Semula aku tak percaya akan hal ini; lha wong jauh-jauh dari Surabaya ke Semarang, hanya makan bakmi. Terlebih, kami tinggal di Hotel Ciputra, hotel berbintang di seberang jalan Simpang Lima—tempat grup YKS kemarin tampil di sini, dengan penonton yang aduhai banyaknya. Gak level lah, mungkin begitu kata orang. Tinggal di hotel, makannya, eh, bakmi kuah, benar-benar gak level—ke sana pun harus berjalan kaki pula, meski hanya beberapa ratus meter saja, alias tak mentrepeskan sandal jepit. Hanya gobyos luar-dalam, itu tak dimungkiri.
Namun, begitulah, “kebenaran” itu (*weleh-weleh) telah ditunjukkan fakta, tak perlu dikatakan. Ternyata, bakmi Pak Rebi asal Solo ini bukan main maknyus-nya. “Sak porsi bisa kurang nih,” begitu celetuk temanku. Ada ekstranya pula. Apa itu? Ada gedung GOR yang dirata-tanahkan, kantor notaris yang officeless, lapangan tempat skuad PSIS Semarang sering berlatih fisik, ada klub karaoke Inul Vista, dan—seperti biasanya—tukang tambal ban. Satu lagi, aku menggelar etnografi singkat dengan jukir (juru parkir) tua yang telah puluhan tahun “menguasai” tempat itu dan segala kisah di baliknya. Seakan jiwa-raganya telah menyatu dengan lokasi yang sedang disulap menjadi GOR baru.

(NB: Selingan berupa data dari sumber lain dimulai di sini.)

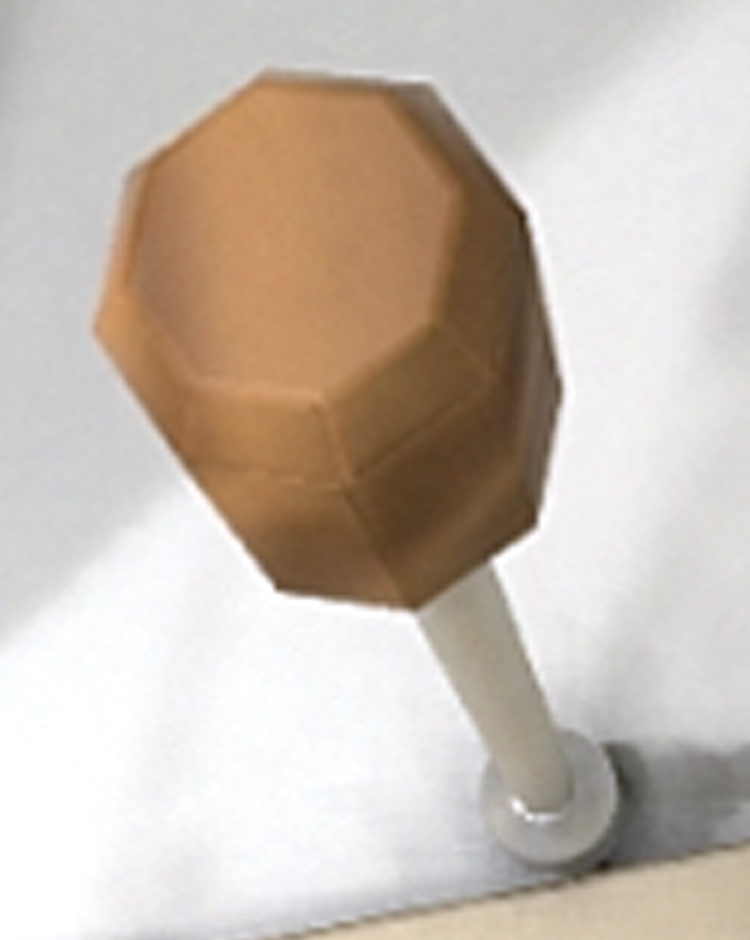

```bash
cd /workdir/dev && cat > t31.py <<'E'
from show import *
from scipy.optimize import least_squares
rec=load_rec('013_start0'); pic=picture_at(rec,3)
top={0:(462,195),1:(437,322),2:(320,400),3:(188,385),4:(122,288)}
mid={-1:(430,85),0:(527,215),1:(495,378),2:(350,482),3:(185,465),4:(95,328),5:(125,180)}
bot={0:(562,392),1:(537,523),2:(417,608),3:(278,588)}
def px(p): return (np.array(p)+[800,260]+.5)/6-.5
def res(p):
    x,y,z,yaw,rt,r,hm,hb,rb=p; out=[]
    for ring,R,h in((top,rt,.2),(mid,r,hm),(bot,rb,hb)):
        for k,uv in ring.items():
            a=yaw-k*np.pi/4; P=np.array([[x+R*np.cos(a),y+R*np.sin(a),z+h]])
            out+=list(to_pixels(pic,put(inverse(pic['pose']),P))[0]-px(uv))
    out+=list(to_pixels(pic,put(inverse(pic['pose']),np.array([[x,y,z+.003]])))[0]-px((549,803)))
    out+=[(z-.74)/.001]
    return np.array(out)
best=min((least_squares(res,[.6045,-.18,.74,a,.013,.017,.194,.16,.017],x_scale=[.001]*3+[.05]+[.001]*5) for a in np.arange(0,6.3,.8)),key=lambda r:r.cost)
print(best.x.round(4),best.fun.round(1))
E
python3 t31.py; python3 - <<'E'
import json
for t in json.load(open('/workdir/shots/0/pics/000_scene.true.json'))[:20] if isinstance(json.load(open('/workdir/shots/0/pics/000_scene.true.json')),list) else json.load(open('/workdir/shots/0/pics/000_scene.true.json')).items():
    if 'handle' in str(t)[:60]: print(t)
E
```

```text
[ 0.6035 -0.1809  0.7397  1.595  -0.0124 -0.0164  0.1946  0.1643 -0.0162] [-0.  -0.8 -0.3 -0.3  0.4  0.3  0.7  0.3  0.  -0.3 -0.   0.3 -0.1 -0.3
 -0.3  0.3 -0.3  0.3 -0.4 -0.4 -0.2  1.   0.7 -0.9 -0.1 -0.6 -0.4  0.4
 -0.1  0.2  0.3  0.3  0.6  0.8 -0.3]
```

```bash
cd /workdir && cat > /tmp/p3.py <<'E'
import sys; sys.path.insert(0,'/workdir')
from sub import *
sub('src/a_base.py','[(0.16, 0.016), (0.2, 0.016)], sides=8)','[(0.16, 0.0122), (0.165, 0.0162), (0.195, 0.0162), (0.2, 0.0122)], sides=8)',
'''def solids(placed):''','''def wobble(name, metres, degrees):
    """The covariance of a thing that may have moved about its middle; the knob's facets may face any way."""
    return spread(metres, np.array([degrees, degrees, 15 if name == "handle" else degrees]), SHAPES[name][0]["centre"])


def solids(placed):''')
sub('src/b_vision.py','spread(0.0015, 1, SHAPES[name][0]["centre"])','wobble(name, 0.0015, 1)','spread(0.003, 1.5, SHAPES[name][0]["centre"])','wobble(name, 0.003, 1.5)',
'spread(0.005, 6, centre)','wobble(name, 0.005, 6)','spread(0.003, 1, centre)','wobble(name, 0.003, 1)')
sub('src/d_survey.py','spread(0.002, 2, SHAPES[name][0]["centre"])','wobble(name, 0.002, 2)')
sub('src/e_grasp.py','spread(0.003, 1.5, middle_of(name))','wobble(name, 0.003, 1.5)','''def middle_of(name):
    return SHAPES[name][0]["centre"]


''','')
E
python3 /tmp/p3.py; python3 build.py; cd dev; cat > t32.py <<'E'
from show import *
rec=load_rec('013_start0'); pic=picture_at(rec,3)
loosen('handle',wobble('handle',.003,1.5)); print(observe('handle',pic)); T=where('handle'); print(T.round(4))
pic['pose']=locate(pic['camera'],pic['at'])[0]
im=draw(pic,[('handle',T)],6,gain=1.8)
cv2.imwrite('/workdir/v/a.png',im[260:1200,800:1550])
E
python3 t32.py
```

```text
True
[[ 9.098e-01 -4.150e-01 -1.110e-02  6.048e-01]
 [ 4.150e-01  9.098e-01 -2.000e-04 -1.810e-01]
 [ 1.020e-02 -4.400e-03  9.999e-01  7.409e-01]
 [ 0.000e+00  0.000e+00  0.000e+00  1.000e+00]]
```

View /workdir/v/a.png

Bukan itu saja. Rasa bakmi ini benar-benar menggugahku akan kehadiran ibuk—yakni perempuan mulia yang telah mengandungku, merawatku, mendidikku, dan sebagainya, termasuk suka memasakkan bakmi untukku. Dalam dua bulan ini aku belum sempat sowan beliau, kecuali hanya saling-berkabar lewat telepon. Aku sudah kangen beliau dan bakmi masakannya. Malam ini, meski tak seenak masakan ibuk, bakmi Pak Rebi bisa cukup mengobati kangenku akan bakmi ibuk.
Namun, memang begitulah beliau. Jangankan aku, seluruh tetangga dalam radius dusun juga tahu, bahwa ibukku adalah master chef—sesuatu yang membuat bapakku jadi laki-laki rumahan alias tak pernah jajan di warung makan. Tangan ibuk itu seperti punya keajaiban. Apapun yang dimasaknya, pastilah terasa sedap dan uenak—meski dengan bumbu yang kerap tidak lengkap sekalipun. Kami, anak-anaknya, selalu luekoh (lahap) menyantap hidangan yang beliau siapkan.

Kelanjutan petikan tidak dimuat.